Figure 6. CBI-arg electromigration time as a function of BGE pH. BGE: 2 wt % S-β-CD, 25 mM phosphate. Each data point is an average (n ) 3).

Finally, as pH is increased, CBI-arg migration time dramatically increases, in contrast to the nonbasic CBI-amino acids (Figure 6). This increase in migration time with pH can be attributed to changes in the degree of ionization of the CBI-arg carboxylic acid group with increasing pH. Indeed, at pH 3.5, CBI-arg is approaching a neutral, zwitterionic form with decreased electrostatic interaction with S-β-CD, and its migration time approaches that of nonbasic CBI-amino acids at pH 2.00. The impact of phosphate buffer concentration on resolution is shown in Figure 7. Increasing phosphate concentration beyond 25 mM is detrimental to resolution for three of the four CBI-amino acid pairs shown. In summary, we chose a BGE of 2 wt % S-β-CD, 25 mM phosphate, pH 2.00 for application to other CBI-amino acid pairs.
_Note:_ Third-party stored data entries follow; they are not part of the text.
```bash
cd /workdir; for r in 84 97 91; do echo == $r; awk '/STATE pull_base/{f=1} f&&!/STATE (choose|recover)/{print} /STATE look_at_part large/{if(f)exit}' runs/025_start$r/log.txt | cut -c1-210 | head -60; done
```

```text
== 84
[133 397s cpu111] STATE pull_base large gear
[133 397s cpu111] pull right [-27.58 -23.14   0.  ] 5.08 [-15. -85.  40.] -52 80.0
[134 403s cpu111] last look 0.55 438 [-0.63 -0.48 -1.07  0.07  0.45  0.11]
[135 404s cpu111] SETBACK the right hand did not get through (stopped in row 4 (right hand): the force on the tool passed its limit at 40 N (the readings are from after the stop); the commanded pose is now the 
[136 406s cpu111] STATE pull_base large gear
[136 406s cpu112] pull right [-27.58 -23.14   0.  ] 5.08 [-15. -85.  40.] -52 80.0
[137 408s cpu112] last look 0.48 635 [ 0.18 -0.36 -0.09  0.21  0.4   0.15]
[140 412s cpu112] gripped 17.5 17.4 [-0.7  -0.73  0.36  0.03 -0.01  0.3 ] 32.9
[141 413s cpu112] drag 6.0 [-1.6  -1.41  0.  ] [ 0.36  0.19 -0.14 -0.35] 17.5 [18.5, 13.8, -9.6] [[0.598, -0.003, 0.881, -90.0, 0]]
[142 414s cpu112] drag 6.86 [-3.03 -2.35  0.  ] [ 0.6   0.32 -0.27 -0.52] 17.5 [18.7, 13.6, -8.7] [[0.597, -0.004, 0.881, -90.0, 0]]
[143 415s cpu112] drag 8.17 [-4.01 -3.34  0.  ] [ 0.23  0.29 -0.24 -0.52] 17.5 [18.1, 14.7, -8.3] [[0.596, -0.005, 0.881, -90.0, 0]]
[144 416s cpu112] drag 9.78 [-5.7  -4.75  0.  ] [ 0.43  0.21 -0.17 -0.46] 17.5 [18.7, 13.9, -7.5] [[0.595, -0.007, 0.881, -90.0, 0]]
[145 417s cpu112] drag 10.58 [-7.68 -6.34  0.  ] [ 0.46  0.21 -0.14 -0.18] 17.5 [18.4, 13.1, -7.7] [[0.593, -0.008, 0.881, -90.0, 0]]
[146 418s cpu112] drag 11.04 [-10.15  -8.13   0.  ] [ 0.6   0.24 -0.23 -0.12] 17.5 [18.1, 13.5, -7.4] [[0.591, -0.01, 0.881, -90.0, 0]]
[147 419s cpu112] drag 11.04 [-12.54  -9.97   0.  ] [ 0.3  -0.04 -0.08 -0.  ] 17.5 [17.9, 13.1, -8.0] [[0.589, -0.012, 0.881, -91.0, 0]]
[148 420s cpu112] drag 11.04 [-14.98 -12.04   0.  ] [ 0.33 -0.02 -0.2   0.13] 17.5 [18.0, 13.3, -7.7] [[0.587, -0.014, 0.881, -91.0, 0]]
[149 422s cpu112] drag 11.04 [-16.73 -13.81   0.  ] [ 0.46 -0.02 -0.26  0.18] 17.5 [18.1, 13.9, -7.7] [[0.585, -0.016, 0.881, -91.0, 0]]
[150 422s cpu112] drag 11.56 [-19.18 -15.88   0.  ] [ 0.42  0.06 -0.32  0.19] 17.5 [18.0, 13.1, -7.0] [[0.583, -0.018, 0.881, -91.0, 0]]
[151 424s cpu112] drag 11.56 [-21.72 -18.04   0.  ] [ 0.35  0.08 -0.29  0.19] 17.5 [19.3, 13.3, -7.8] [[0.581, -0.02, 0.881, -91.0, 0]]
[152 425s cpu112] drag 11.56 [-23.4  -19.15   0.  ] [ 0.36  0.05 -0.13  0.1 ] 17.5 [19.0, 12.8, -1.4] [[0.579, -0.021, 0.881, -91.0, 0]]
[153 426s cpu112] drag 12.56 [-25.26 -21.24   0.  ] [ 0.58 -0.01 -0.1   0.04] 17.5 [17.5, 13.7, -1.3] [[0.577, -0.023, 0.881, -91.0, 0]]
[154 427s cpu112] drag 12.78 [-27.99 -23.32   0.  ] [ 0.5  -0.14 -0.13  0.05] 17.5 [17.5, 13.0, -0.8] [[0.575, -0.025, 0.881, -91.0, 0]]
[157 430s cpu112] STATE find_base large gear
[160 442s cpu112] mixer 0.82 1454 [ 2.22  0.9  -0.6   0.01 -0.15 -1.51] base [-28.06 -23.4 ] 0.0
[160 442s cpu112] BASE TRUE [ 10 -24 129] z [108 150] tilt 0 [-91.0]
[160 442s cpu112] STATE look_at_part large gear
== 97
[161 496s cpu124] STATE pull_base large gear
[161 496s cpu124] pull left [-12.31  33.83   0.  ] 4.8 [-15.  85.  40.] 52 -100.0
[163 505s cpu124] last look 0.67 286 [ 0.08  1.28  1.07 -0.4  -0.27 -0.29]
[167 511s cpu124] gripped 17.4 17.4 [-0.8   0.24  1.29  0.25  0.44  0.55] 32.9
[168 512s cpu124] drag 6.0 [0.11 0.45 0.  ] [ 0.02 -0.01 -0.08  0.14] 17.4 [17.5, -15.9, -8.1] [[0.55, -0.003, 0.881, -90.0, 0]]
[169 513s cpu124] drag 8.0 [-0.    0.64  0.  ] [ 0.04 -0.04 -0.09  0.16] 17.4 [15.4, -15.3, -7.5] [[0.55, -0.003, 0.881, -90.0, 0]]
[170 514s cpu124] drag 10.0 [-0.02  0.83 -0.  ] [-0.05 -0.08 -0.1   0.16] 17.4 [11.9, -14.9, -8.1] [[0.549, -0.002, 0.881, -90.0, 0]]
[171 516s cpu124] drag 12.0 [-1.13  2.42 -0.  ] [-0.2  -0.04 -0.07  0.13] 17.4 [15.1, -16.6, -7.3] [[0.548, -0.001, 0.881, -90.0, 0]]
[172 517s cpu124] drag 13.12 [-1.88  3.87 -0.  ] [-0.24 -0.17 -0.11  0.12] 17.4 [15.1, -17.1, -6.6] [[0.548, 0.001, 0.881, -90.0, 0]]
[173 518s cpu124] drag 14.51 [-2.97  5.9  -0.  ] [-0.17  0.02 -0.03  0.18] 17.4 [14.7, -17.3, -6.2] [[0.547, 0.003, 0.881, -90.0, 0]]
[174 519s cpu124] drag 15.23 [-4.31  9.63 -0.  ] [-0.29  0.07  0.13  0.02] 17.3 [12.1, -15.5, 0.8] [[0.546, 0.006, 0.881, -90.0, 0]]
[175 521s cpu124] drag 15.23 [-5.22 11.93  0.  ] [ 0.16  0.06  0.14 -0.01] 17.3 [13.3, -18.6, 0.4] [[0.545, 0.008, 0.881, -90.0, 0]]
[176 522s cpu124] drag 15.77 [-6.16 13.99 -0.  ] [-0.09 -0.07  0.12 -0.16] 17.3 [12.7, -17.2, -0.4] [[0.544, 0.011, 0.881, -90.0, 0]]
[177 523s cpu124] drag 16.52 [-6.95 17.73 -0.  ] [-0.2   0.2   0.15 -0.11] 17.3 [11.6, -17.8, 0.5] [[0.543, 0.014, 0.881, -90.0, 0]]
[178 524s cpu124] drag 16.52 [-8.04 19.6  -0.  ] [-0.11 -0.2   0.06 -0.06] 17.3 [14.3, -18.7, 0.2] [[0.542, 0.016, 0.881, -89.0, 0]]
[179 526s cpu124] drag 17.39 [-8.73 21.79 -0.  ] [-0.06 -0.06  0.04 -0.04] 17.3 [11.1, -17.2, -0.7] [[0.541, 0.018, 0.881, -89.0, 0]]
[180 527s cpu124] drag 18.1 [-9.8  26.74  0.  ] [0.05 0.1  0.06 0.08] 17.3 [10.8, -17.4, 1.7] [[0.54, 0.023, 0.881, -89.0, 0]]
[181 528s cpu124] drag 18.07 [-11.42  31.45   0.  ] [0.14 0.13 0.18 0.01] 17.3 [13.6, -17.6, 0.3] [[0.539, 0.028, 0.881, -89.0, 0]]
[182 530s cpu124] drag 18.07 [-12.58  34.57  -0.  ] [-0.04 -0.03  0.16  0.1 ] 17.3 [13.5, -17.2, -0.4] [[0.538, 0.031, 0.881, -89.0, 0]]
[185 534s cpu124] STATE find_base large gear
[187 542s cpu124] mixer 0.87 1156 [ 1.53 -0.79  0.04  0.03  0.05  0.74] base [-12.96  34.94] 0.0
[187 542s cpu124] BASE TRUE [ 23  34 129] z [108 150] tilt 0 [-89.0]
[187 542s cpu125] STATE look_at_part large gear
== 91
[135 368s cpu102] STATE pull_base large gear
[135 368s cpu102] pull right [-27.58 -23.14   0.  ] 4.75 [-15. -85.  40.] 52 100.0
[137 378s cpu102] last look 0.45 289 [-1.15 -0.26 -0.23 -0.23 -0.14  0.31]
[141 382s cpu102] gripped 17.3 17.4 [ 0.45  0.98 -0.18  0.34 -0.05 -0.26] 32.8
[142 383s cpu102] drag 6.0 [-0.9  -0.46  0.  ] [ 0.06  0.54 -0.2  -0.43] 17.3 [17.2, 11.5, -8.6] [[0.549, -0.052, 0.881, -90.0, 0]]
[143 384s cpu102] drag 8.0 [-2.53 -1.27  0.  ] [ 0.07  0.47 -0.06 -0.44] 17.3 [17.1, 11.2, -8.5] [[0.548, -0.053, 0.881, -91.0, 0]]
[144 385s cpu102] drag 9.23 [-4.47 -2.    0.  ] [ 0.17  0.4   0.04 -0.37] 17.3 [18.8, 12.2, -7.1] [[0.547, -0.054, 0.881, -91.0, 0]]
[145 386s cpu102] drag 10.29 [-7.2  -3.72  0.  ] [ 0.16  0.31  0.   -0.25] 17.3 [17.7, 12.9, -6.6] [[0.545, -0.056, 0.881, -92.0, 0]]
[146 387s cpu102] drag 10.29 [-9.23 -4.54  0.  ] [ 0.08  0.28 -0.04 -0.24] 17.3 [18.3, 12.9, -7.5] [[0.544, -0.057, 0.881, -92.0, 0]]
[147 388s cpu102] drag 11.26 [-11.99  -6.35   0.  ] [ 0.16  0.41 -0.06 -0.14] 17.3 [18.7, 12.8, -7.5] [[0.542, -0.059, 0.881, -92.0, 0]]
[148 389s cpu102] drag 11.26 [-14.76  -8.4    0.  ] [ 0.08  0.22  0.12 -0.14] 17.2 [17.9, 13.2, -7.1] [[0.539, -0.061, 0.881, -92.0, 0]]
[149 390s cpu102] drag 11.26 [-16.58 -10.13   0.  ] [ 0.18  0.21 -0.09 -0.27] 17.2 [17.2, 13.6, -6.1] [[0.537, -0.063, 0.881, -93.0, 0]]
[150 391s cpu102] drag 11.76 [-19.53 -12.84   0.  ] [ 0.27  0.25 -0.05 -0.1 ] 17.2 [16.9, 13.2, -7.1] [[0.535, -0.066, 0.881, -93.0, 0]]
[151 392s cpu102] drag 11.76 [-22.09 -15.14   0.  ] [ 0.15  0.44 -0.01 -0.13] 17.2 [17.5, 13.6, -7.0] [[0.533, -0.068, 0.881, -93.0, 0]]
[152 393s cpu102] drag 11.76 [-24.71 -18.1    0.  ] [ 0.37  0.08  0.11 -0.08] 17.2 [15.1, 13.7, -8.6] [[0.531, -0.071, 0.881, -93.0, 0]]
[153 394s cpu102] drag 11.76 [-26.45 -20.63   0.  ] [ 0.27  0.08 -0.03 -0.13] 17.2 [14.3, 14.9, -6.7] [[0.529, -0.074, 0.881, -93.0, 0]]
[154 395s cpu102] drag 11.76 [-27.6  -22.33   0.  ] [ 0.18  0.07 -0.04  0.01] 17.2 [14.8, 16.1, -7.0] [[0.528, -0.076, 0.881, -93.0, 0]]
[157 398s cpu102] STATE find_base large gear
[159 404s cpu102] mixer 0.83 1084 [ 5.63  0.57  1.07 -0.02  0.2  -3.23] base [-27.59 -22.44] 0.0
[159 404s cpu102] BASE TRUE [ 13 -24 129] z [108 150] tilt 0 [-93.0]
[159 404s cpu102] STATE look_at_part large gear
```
Using a fused-silica capillary of 25 µm i.d. × 70 cm (45 cm effective) and a separation voltage of -30 kV, currents were typically ∼30 µA. An Ohm’s law plot revealed a linear relationship between current (µA) and voltage over the range of 5-30 kV (Correlation coefficient, R2 ) 0.991) demonstrating that Joule heating should not be a significant factor at an operating current of 30 µA.33 (33) Weinberger, R. Practical Capillary Electrophoresis, 2nd ed., Academic Press: San Diego, 2000.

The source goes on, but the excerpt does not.